Baca Markus 10:13–16
MERTUA SAYA TINGGAL di atas lahan seluas tiga hektar di bagian barat New York. Sebuah sungai mengalir di belakang rumah mereka, menyimpan segala kenangan dari istri saya dan saudara-saudaranya yang bermain di sungai tersebut saat masih kecil. Tawa mereka kini digemakan oleh tawa anak-anak kami. Deretan pepohonan hijau berjejer di sepanjang lahan tersebut, yang menggambarkan suasana pasang surutnya kehidupan keluarga. Pada suatu malam di musim dingin, saat saya berjalan melintasi salju yang menumpuk di jalan setapak dan di ranting-ranting pohon, pikiran saya melayang ke suatu visi tentang “masa yang akan datang.” Saat jutaan kepingan salju dengan ekspresi unik dari kejeniusan Tuhan yang kreatif berjatuhan di sekitar saya, saya sekali lagi dibuat takjub.
Kata inspirer dalam bahasa Prancis, yang merupakan akar dari kata inspiration dalam bahasa Inggris, secara harfiah diterjemahkan sebagai nafas. Dalam jeda di antara napas kita, sesekali kita dibawa ke tempat inspirasi di mana kita dapat mengamati apa yang sebelumnya tersembunyi bagi kita; mata kita melihat sekilas pada hal-hal baru yang suatu hari nanti akan terungkap.
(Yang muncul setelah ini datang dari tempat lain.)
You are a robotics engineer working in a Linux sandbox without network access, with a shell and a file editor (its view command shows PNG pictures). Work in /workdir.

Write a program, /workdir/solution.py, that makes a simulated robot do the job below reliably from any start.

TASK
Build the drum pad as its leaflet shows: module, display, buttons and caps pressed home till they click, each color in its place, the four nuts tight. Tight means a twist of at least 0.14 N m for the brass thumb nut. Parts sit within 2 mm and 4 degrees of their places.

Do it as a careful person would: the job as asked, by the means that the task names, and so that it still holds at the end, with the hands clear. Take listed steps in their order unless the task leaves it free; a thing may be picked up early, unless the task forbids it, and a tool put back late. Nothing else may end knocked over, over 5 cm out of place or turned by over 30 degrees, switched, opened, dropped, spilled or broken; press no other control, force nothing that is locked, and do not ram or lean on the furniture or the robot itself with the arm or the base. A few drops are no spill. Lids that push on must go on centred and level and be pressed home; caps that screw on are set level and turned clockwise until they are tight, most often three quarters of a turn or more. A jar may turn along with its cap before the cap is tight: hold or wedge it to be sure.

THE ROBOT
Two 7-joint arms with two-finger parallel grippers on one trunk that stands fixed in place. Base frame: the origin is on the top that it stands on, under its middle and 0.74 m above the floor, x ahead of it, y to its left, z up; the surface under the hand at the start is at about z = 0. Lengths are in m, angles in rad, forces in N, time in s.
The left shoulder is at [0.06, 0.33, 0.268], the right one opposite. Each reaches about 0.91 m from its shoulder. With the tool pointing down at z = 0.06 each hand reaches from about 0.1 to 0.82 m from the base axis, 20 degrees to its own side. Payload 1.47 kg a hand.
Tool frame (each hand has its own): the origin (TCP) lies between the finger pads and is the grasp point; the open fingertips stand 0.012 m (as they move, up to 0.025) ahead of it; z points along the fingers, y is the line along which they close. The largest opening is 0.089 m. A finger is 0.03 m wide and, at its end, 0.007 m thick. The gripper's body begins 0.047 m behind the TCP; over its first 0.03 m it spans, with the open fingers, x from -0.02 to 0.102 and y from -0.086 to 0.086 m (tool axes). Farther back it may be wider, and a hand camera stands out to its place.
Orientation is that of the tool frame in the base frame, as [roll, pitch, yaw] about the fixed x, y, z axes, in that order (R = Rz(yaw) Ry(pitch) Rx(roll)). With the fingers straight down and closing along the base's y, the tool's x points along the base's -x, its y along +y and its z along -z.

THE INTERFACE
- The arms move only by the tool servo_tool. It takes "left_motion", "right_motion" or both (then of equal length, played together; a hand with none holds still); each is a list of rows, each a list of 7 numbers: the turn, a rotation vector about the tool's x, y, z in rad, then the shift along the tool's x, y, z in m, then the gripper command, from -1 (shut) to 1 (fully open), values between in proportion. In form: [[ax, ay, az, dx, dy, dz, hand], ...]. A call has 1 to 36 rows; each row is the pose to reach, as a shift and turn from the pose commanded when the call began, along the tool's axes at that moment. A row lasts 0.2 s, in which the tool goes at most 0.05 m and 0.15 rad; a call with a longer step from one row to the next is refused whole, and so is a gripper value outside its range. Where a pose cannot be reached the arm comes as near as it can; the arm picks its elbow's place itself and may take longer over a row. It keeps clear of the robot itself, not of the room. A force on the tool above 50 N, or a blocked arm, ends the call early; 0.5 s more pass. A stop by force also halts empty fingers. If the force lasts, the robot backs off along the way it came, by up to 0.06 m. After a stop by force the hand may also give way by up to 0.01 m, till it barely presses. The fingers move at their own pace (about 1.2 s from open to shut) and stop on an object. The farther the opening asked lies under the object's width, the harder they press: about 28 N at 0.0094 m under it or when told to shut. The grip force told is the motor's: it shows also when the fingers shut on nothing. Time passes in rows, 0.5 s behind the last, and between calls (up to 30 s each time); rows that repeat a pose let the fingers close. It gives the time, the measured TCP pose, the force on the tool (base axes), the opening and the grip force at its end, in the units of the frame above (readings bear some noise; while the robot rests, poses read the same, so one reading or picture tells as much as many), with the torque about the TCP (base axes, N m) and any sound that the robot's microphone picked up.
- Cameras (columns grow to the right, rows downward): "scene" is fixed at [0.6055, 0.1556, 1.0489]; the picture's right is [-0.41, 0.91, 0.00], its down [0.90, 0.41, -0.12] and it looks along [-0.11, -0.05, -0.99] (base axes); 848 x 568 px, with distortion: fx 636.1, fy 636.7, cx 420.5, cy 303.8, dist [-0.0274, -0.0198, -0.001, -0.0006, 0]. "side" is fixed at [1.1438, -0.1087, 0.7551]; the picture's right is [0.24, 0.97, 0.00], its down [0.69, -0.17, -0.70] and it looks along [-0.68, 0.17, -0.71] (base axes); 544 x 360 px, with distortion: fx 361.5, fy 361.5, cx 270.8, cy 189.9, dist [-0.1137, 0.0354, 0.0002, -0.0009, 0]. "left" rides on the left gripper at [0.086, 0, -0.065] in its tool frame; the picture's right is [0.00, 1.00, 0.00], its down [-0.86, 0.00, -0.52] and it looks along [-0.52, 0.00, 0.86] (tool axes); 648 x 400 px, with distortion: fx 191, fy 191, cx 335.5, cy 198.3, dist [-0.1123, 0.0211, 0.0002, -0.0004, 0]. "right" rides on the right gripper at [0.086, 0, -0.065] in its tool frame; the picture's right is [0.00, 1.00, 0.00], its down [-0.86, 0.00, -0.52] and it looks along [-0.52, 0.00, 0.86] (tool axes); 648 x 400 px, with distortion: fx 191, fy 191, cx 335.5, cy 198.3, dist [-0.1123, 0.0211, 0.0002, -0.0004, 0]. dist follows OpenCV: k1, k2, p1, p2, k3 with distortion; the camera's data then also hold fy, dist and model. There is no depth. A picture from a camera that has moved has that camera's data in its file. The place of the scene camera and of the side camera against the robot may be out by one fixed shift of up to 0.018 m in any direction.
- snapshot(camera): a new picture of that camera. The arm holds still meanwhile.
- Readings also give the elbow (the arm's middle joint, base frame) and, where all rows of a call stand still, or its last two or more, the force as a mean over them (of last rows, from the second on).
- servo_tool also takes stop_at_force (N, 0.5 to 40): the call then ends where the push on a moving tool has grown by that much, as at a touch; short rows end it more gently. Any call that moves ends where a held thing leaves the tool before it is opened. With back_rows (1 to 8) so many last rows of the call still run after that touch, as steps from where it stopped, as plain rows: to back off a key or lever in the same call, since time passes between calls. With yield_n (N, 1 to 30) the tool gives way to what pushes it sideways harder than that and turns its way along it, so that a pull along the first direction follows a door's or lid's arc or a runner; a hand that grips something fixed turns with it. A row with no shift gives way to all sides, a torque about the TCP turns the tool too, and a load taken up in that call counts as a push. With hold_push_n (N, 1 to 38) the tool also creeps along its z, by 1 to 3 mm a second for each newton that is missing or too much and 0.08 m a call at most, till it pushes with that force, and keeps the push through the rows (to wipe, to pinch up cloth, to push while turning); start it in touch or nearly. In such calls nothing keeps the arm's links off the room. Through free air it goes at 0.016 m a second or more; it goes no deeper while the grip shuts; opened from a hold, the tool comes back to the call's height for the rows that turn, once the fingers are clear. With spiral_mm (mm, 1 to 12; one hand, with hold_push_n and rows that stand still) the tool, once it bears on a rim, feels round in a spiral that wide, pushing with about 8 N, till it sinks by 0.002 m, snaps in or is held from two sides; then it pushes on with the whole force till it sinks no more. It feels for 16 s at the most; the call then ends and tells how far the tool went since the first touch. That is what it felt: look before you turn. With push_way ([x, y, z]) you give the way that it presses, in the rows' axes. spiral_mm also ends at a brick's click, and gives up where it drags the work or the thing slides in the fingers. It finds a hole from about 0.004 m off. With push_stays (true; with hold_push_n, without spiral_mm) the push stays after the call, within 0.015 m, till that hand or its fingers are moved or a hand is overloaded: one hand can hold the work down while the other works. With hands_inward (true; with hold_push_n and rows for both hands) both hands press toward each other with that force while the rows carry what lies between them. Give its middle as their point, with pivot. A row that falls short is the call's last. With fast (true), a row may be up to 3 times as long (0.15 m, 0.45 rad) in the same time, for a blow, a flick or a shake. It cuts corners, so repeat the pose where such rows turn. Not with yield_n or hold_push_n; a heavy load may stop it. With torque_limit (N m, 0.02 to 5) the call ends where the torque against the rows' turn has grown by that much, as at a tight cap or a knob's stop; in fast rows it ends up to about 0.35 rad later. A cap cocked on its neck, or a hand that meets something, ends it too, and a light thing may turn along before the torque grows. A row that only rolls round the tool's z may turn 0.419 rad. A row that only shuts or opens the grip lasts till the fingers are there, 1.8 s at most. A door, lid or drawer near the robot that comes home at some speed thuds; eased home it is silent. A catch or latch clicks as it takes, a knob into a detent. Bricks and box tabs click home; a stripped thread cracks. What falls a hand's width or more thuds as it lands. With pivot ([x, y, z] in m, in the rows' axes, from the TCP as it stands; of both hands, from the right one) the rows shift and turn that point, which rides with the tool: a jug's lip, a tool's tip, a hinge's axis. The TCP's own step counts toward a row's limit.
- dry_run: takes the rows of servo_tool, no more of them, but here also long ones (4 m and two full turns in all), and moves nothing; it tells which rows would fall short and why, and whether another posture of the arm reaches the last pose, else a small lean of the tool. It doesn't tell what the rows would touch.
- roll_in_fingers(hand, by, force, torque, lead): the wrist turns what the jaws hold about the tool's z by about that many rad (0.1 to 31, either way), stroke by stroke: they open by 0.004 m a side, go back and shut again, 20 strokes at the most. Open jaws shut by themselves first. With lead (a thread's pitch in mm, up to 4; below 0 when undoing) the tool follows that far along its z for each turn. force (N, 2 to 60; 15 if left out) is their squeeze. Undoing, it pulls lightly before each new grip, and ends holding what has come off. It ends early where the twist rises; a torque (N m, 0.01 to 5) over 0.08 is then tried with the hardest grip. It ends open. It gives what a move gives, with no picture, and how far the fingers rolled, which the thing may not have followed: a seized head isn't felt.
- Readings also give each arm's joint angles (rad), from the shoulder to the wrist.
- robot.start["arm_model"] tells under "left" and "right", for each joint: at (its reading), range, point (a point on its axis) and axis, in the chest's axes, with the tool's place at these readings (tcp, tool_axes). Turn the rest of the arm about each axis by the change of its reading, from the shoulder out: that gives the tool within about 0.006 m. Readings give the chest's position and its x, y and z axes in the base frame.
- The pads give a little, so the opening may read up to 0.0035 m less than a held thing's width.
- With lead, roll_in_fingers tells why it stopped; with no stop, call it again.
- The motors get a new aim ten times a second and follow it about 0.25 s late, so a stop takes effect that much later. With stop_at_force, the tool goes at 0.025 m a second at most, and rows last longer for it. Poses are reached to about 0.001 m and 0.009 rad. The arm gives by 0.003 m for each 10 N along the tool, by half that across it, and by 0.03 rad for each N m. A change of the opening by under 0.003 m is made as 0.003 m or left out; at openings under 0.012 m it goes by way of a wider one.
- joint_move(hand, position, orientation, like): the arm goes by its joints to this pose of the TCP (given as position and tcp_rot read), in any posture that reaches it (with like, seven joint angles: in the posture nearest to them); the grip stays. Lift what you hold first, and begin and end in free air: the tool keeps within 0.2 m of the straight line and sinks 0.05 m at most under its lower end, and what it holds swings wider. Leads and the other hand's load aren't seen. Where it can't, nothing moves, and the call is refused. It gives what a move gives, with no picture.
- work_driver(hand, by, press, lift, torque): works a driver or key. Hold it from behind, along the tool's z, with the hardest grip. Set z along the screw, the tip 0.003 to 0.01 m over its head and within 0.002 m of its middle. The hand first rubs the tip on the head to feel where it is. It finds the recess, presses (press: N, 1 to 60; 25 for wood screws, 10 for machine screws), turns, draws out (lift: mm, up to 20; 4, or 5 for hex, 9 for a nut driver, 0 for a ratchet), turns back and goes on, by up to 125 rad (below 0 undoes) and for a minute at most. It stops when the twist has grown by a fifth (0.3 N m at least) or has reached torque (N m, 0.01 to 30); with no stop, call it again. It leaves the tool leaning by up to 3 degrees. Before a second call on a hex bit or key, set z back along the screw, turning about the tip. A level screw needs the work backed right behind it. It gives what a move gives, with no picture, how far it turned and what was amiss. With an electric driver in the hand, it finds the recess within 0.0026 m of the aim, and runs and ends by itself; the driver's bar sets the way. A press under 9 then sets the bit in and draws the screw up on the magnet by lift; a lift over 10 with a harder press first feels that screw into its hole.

Seperti yang kita lihat melalui mata anak-anak, inspirasi dan ketakjuban adalah postur asli jiwa manusia-seperti yang Yesus katakan, “Aku berkata kepadamu: Sesungguhnya barangsiapa tidak menyambut Kerajaan Allah seperti seorang anak kecil, ia tidak akan masuk ke dalamnya” (Mrk. 10:15). Penyair Dylan Thomas mengatakan seperti ini: “Anak-anak yang takjub menyaksikan bintang-bintang / adalah tujuan dan akhir.” Sebagai orang dewasa yang matang dan teratur, kita sering kali mendapati diri kita mengabaikan ketakjuban dalam keseharian dan menyimpannya sebagai respons yang paling tepat untuk hal-hal yang monumental dan megah. Kita mengkotak-kotakkan kehidupan kita sehari-hari dan dengan mudah kehilangan rasa rendah hati yang memungkinkan anak-anak untuk terlibat dengan dunia di sekitar mereka dengan penuh ketakjuban. Jika kita tidak berhati-hati, maka kesombongan, pragmatisme, dan ketergantungan diri kita dapat melucuti esensi yang membuat kita menjadi manusia yang sebenarnya, sehingga menyebabkan kita menutup mata terhadap keajaiban yang dapat dilihat dengan mudah oleh anak-anak.
Kisah inkarnasi Allah mengundang sikap takjub seperti anak-anak. Dalam berbagai pra-anggapan tentang kelahiran seorang raja, Kristus dilahirkan dalam keadaan yang biasa-biasa saja. Sama seperti mereka yang menantikan Mesias pada saat itu, mata kita yang modern akan mengabaikan Betlehem dan memilih Yerusalem. Kita akan mengabaikan para gembala di lereng bukit seperti halnya kita mengabaikan para pengemis di jalanan, dan lebih memilih untuk mencari kemegahan dari kemuliaan yang diharapkan. Namun, ketika kita akhirnya menyaksikan bayi yang terbaring di palungan, kita menemukan epitome dari ketakjuban. Dengan mengarahkan pandangan kita kembali kepada Pribadi yang rendah hati dan menakjubkan, Allah menjumpai umat manusia dengan cara yang paling biasa. Inkarnasi mengingatkan kita bahwa saat kita berhenti sejenak, kemampuan kita untuk berdiri dalam ketakjuban tidak lagi didasarkan pada kehebatan, melainkan dalam kesederhanaan.
Ketika kita berkumpul dengan orang-orang yang kita kasihi dan memasuki musim penuh terang dan tanaman holly, lonceng-lonceng dan kelahiran Yesus, ada baiknya kita menatap hal-hal yang sederhana; untuk berdiri dengan penuh ketakjuban saat salju turun, menikmati rasa kue-kue yang baru selesai dipanggang, tertawa bersama dengan suara anak-anak yang sedang bermain, dan membuka pintu menuju iman seperti anak-anak, yang bisa dibuka oleh ketakjuban. Kita tidak hanya akan menemukan Kristus di sana, melainkan kita juga menemukan bahwa Dia mengundang kita untuk berbagi dengan cara Dia memandang dunia yang ciptaan-Nya.
Isaac Gay adalah seorang artis, pemimpin ibadah, dan penulis yang memadukan antara kreativitas, spiritualitas, dan pemikiran kontemporer.